Nobody ever scrounged from our dustbin. If they did, they never came again for it contained nothing that was not thoroughly useless. Books were never put into the bin. They could be read and re-read. Shoes that could not be revived by a visit to the Cimmerian regions of the cobbler’s shop were consigned to the dustbin, but this was a rare thing. Cobblers could work wonders, although it took time.

It was not a throw-away time. The shortages that war brings and that follow in its wake had spawned a philosophy of make do and mend. The lesson had been learned, especially by the poor, and it was an unusual dustbin that contained anything of value. Jumble sales and rummage sales – I never learned the difference – were places where poor people gave up their cast-offs, and paid hard-earned money for other people’s. The irony of that was never appreciated.

Yet, the dustbins of some people contained things that I coveted. Most of them were just a little broken, or only slightly worn. I attribute my magpie-like disposition to collect things to my failure to make satisfactory human relationships. It seems that those who can not collect friends, collect things. I can understand that, because if you have things they act as compensation for lack of friends or familial affection. I am just beginning to be able to discard ‘treasures’ that I have had for many years.

A rummage through the right dustbin could yield unexpected, but hoped-for, treasure. One glittering prize were ties that had belonged to a gentleman, bearing the tell-tale label of Ernest Clough, Huddersfield’s most highly regarded bespoke tailor. These fell into my hands from the bins behind the posh flats in Trinity Street, just below the church where I was christened. They were a little threadbare, where hundreds, perhaps thousands, of knots had been pulled a little too tight a little too often, but who would notice? I have worn ties ever since, although they have never been from Ernest Clough.

Once, passing by Ernest Clough’s shop in Westgate, I noticed a handsome bow tie. I had heard people say, “If you have to ask the price, you can’t afford it.” The pleasing article bore no price tag. I went in and asked how much it was. “They” were quite right. I couldn’t afford it!

Broken toys were toys all the same, and my small stock of motor cars was no worse for having some with a wheel or two short, or some part snapped off by impatient tender hands. I was never ungrateful. A motor bike with a broken wheel and a headless rider, or a three-legged cavalry charger, went at incredible speeds when their deficiencies were overlooked, and the imagination of a child was applied

To be grateful for that which others find of no use, is a gift. To have a soul that is satisfied by those who are less than perfect is a blessing. To be able to accept people who have limitations, with full and thankful hearts, heads off the awful bitterness of disappointment felt by those who are long on criticism and short on love.

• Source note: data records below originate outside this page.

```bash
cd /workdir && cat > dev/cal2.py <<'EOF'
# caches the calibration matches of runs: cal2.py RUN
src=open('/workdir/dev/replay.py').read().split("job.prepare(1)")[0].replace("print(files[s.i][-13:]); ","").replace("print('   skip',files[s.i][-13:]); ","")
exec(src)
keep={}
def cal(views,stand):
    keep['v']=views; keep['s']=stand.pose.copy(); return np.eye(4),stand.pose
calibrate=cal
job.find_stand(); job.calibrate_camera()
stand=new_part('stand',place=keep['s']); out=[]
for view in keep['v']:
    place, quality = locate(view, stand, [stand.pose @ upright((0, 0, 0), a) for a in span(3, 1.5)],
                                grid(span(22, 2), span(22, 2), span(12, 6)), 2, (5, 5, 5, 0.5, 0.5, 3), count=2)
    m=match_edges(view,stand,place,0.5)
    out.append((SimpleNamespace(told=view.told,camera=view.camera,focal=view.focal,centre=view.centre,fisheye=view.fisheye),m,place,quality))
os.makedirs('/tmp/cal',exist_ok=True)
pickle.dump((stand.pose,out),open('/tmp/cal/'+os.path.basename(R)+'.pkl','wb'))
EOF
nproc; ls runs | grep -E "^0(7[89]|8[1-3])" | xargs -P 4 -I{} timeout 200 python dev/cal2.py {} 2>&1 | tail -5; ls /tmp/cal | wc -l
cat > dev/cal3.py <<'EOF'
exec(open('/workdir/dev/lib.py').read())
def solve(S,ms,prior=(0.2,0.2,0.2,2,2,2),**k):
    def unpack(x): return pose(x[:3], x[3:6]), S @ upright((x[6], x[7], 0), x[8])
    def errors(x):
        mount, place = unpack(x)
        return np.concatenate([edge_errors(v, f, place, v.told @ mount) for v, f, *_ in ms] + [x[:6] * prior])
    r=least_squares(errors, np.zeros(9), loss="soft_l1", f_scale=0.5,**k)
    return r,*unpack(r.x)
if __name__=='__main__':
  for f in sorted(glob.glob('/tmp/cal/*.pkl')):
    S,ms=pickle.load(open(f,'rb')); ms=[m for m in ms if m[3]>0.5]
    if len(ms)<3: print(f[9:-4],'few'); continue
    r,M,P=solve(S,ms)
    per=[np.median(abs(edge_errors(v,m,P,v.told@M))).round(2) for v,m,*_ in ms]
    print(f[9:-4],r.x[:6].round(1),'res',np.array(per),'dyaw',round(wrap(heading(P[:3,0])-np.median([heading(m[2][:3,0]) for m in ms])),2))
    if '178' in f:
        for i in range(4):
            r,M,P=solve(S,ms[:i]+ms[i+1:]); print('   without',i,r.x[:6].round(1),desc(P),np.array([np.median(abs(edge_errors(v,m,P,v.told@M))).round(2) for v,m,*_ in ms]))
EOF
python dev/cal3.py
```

I have found few who accept the rubbish I am shown to be when placed alongside any standard of perfection. Yet, I know that there is One who does not regard me as worthless, fit only to be discarded for my imperfections: I know there is One who loves me with all my shortcomings, and though I hide myself in the shadows, and am heavy dishonour, stained by sin, and reeking with the stench of the world, the Perfect One lifts me from my dark corner and takes me into the full light of His loving bosom.

Just as I loved the broken toys that I scavenged and prized though they were contaminated with the waste of life in the darkness of foul dustbin dungeons, so the Holy One finds me, makes me His own, and counts me chief among His treasures.